Thankfully, Rifts are scattered throughout the world, which are—typically—optional dungeons, and they break up the tedium of checkmarking one quest after the other. In fact, dungeons (rifts) are MU Legend’s best content. Far from being brainless, they manage to be challenging by swarming you with mobs and elites so that potions matter. You can often find multiple bosses in a single Rift, making you kite and dodge to shave their health down to nothing.

Oftentimes, a rift’s aesthetics makes absolutely no sense with the environment you’ve just entered from. Like many aspects of MU Legend, there’s little harmony within the world. But rift designs are the most impressive corridors: magma pits, ancient Babylonian temples, ziggurats with wall-to-wall ghosts; they look great. And they make sense as hallways, as you battle your way to bosses or treasures. The best part?
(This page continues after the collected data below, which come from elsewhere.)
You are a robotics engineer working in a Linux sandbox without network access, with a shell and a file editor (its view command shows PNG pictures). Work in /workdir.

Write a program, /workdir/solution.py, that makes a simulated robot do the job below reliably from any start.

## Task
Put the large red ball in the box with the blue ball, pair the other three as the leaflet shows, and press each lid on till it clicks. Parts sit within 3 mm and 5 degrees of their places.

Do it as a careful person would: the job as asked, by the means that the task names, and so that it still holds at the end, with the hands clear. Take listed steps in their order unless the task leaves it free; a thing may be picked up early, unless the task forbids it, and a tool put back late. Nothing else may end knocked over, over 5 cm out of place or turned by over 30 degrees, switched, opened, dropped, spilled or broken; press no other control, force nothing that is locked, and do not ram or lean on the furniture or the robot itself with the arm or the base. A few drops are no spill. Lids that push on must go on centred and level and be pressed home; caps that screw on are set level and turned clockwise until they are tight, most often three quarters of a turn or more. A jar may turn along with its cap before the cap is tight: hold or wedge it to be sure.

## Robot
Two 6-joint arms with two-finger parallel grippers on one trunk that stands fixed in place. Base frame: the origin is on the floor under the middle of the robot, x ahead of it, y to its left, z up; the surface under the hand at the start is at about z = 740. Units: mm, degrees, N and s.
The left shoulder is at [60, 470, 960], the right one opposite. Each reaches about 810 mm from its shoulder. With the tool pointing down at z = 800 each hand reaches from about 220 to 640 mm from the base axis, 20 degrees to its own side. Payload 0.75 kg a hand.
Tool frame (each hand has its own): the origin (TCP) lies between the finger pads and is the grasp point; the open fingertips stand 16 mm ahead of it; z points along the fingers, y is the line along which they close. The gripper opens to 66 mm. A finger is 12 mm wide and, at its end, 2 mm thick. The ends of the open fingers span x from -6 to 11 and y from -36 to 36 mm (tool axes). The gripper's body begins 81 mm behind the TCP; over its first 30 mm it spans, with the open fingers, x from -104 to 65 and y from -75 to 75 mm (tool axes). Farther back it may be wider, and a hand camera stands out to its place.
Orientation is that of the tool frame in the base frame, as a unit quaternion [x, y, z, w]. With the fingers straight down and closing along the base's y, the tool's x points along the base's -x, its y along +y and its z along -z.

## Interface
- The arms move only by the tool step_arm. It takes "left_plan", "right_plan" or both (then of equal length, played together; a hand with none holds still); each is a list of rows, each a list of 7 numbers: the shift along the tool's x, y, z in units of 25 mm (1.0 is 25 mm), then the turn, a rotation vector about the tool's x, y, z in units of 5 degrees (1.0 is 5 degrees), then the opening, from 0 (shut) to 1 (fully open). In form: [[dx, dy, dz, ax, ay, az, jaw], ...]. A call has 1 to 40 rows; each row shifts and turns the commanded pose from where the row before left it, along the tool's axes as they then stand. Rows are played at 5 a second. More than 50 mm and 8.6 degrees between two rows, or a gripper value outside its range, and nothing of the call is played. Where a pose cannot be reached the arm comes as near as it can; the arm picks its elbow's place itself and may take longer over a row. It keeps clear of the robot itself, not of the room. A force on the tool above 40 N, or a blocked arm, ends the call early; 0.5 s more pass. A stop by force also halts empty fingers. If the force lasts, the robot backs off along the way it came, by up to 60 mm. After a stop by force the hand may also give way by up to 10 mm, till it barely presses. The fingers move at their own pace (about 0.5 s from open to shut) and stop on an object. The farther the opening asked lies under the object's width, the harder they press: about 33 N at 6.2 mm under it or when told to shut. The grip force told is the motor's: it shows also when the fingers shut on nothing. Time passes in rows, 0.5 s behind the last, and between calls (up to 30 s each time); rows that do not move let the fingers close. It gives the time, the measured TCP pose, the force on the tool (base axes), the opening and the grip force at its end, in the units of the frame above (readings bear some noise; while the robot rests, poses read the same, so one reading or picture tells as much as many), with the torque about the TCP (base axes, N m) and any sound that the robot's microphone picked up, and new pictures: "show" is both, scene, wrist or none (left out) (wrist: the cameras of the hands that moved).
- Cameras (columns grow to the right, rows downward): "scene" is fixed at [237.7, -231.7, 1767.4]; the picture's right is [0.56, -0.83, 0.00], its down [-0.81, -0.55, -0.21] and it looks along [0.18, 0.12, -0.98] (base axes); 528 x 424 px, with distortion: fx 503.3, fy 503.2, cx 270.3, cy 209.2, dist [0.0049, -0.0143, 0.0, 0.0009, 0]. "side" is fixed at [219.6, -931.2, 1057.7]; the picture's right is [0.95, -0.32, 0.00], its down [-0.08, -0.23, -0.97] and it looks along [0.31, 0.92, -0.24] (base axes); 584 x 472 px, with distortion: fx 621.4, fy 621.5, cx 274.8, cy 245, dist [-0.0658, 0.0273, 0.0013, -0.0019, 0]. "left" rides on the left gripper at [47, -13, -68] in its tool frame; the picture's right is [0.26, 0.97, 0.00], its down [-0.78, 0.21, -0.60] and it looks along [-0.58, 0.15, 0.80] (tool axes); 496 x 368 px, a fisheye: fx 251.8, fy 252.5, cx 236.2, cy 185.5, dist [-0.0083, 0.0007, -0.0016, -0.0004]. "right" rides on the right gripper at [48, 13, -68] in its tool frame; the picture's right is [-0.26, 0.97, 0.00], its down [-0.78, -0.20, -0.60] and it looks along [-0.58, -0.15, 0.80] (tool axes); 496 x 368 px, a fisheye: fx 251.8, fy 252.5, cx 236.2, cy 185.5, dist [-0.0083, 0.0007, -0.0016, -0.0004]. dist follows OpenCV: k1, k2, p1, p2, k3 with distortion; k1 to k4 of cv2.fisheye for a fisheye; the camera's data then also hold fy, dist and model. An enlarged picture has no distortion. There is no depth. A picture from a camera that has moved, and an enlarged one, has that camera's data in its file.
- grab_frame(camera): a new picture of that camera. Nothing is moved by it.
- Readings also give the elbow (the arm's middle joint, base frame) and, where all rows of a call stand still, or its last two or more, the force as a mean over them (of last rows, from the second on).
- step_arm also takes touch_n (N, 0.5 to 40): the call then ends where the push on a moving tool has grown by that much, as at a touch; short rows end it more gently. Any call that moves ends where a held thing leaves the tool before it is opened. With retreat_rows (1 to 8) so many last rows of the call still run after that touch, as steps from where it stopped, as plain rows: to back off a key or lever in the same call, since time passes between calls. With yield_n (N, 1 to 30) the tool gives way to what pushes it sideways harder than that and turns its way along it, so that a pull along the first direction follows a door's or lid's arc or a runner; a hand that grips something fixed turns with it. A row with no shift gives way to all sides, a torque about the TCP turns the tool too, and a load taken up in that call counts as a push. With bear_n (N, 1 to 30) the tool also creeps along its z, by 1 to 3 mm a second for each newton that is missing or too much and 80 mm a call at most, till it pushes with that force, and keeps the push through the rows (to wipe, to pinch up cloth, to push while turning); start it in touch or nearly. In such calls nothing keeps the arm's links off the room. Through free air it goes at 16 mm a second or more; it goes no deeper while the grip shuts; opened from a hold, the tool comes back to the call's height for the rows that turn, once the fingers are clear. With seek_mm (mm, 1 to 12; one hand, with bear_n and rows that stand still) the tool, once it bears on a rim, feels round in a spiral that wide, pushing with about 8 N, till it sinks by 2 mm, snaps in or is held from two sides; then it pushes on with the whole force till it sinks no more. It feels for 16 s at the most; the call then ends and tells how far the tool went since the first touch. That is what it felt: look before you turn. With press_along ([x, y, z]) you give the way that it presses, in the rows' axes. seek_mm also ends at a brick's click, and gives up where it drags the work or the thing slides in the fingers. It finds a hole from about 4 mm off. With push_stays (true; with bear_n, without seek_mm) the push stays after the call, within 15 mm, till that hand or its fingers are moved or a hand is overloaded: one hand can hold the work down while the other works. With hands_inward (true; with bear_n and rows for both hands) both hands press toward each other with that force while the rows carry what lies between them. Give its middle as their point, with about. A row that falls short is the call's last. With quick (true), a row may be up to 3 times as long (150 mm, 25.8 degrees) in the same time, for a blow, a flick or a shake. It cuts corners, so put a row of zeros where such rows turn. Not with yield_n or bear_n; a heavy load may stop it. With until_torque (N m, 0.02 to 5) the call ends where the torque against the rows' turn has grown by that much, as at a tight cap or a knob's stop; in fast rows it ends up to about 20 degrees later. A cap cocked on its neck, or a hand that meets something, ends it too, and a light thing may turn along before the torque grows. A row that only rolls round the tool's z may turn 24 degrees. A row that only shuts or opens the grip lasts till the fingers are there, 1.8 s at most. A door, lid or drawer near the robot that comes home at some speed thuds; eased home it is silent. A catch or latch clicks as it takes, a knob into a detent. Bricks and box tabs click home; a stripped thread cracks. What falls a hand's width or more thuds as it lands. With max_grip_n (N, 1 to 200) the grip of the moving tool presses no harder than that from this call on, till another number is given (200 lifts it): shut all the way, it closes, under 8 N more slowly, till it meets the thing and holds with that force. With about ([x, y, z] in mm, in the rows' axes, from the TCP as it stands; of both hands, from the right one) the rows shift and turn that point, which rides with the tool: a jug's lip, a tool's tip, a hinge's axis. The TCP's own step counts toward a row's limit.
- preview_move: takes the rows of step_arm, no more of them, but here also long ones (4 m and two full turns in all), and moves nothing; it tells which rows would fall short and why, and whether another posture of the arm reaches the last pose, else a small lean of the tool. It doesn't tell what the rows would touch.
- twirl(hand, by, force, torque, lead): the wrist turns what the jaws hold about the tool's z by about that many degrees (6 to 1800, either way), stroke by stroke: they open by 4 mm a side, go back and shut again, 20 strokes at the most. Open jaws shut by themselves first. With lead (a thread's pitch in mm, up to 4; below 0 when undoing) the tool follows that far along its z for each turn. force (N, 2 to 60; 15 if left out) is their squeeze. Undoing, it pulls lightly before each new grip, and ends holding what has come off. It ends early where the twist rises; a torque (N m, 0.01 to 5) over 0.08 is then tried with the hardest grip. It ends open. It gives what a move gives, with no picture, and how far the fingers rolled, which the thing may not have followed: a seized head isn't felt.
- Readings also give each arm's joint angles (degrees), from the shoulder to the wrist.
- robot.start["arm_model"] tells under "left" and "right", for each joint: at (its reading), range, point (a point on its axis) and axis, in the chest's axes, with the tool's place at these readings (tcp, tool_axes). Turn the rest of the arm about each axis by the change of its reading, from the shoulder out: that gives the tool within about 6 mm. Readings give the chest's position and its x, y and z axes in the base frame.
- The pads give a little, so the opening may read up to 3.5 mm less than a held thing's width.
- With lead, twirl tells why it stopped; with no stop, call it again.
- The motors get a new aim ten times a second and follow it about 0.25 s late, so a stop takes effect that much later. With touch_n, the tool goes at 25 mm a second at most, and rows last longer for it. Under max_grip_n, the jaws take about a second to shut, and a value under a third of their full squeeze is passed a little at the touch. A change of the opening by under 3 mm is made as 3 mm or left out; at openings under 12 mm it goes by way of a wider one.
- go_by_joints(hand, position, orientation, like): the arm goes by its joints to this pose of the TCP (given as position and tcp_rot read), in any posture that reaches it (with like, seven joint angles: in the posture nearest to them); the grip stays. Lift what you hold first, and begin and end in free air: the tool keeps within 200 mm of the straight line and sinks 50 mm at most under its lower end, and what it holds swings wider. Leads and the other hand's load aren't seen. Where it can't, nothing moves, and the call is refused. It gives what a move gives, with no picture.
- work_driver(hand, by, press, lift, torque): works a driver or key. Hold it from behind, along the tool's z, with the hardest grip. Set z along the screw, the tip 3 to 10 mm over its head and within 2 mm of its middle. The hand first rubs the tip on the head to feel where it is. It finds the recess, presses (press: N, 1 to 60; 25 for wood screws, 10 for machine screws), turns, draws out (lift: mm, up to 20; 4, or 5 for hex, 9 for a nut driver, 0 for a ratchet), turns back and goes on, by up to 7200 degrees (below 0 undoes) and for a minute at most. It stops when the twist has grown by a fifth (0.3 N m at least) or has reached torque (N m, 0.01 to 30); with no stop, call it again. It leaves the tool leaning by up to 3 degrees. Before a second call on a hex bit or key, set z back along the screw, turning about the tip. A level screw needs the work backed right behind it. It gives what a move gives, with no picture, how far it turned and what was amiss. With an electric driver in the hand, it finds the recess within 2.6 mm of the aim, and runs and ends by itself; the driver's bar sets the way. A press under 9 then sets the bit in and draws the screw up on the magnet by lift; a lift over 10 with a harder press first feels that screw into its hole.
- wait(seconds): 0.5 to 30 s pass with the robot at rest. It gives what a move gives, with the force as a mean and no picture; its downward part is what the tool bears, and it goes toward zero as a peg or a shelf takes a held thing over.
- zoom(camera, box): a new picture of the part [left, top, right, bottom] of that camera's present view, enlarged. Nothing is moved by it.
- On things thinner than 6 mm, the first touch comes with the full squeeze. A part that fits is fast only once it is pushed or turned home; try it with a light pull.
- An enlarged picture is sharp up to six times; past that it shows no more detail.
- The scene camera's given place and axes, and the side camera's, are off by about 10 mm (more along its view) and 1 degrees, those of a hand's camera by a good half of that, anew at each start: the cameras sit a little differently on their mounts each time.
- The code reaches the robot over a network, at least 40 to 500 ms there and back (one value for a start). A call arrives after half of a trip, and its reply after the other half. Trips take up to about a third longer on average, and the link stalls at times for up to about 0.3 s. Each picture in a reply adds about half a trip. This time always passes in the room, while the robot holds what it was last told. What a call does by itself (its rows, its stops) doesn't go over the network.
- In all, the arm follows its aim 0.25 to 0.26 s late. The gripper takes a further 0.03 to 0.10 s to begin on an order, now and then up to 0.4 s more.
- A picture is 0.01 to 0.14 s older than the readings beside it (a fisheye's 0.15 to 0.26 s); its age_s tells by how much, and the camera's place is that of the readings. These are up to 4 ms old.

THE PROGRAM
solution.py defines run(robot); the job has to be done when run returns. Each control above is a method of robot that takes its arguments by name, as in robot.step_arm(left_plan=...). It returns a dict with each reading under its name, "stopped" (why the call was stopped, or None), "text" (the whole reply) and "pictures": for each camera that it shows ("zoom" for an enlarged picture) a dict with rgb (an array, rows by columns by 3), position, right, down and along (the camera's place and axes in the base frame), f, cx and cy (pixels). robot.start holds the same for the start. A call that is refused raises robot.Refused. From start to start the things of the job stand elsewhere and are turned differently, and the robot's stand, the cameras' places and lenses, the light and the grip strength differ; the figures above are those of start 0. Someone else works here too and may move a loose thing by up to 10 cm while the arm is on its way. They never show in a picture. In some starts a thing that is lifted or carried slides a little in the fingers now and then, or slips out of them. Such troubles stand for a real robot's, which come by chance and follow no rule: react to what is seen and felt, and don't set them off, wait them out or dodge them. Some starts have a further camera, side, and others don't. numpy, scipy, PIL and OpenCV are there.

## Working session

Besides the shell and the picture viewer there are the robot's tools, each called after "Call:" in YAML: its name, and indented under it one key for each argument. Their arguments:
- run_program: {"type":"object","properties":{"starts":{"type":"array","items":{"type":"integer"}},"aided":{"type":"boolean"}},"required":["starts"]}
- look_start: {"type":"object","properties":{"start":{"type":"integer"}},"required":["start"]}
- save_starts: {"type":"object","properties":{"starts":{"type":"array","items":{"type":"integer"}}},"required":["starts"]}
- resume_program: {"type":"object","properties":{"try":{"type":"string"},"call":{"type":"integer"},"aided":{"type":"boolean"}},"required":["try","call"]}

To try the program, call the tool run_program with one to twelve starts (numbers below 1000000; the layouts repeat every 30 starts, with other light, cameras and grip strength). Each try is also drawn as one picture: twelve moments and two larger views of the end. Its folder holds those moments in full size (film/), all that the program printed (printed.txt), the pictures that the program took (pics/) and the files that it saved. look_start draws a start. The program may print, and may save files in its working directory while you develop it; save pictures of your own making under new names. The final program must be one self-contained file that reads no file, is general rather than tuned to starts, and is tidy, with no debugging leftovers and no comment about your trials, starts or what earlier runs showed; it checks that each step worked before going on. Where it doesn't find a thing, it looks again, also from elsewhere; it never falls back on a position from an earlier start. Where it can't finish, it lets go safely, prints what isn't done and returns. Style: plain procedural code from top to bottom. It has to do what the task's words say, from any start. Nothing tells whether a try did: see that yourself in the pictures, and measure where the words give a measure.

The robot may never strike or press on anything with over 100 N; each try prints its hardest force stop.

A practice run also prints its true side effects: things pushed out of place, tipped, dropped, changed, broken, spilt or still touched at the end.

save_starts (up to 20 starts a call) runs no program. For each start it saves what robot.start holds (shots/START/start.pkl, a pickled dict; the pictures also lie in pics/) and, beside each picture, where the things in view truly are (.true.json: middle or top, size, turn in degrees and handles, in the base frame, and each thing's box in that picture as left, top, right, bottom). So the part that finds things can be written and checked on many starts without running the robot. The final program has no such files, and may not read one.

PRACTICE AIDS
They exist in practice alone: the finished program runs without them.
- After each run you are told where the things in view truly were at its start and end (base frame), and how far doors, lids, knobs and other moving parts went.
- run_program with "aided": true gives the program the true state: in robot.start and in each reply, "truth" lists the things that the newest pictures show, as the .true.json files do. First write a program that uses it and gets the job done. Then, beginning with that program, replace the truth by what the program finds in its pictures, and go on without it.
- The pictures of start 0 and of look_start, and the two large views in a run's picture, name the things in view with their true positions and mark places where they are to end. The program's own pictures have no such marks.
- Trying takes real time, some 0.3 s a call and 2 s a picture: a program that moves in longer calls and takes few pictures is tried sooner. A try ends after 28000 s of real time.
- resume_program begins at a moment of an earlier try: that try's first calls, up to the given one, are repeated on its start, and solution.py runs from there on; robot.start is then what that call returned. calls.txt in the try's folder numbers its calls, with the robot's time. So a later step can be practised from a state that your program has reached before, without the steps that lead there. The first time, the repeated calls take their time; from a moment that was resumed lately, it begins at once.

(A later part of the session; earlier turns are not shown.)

Rifts have multiple difficulties so you can challenge yourself as you level up, or discover what teamwork means by partnering with other players in one of the harder difficulties.

Final Verdict - Good

MU Legend is good enough: an ARPG you grind while doing something else and tune in your attention when skipping through dungeons/rifts. Simple combat controls and gaudy skill effects make combat interesting for a bit, but become hackneyed through repetition unless you switch up your rotations, which is easy to do. The best aspect of MU Legend is its dungeon diving: gather a few friends and challenge yourself on higher difficulties to feel a sense of accomplishment. MU Legend is a fun distraction, a good ARPG to invest some time, but not a game to make a second life in.

Screenshots

MU Legend Screenshots

System Requirements

MU Legend Requirements

Minimum Requirements:

Operating System: Windows XP SP3
CPU: Intel Quad Core / AMD Phenom II x4+
Video Card: GeForge 8800 GT / Radeon HD4850 and above
RAM: 3GB RAM
Hard Disk Space: 25 GB

Recommended Requirements:

Operating System: Windows 7 (64 bit), Win 8.1 (64 bit), Windows 10 (64 bit)
CPU: Intel i5 760 / AMD Athlon X4 740+
Video Card: GeForge GTS 450 / Radeon HD4890+
RAM: 4 GB RAM
Hard Disk Space: 25 GB

Music

MU Legend Music & Soundtrack

Coming Soon!

Additional Info

MU Legend Additional Information

Developer: Webzen
Publisher: Valofe

Game Engine: Unreal Engine 3

Closed Beta Release Date (Korea):
April 21, 2016

Closed Beta 1: October 25, 2016
Closed Beta 2: February 21, 2017

Release Date (Western): November 7th, 2017

Shut Down: May 31, 2023

Development History / Background:

MU Legend is developed and published by Webzen, a South Korean gaming company. This hack-and-slack MMORPG is the sequel to Mu Online. MU Legend was first announced in 2004, but development didn't begin until 2009. The game was revealed at the G-Star Expo in 2011 in Busan, South Korea as MU2, but was later renamed to MU Legend. On April 06, 2016 WEBZEN Head of Global Business Richard Moon announced that MU Legend would be published in the West. Mu Legend entered closed beta in Korea on April 21, 2016. MU Legend entered its first round of Closed Beta testing in NA on October 25, 2016. It then held a second round of Closed Beta testing on February 21, 2016. Mu Legend entered open beta on November 7th, 2017. Publishing rights for MU Legend were transferred from Webzen to Valofe on November 26, 2019. Players were given up to 6 months to transfer their characters to the new service. The Valofe version was shut down on May 31, 2023.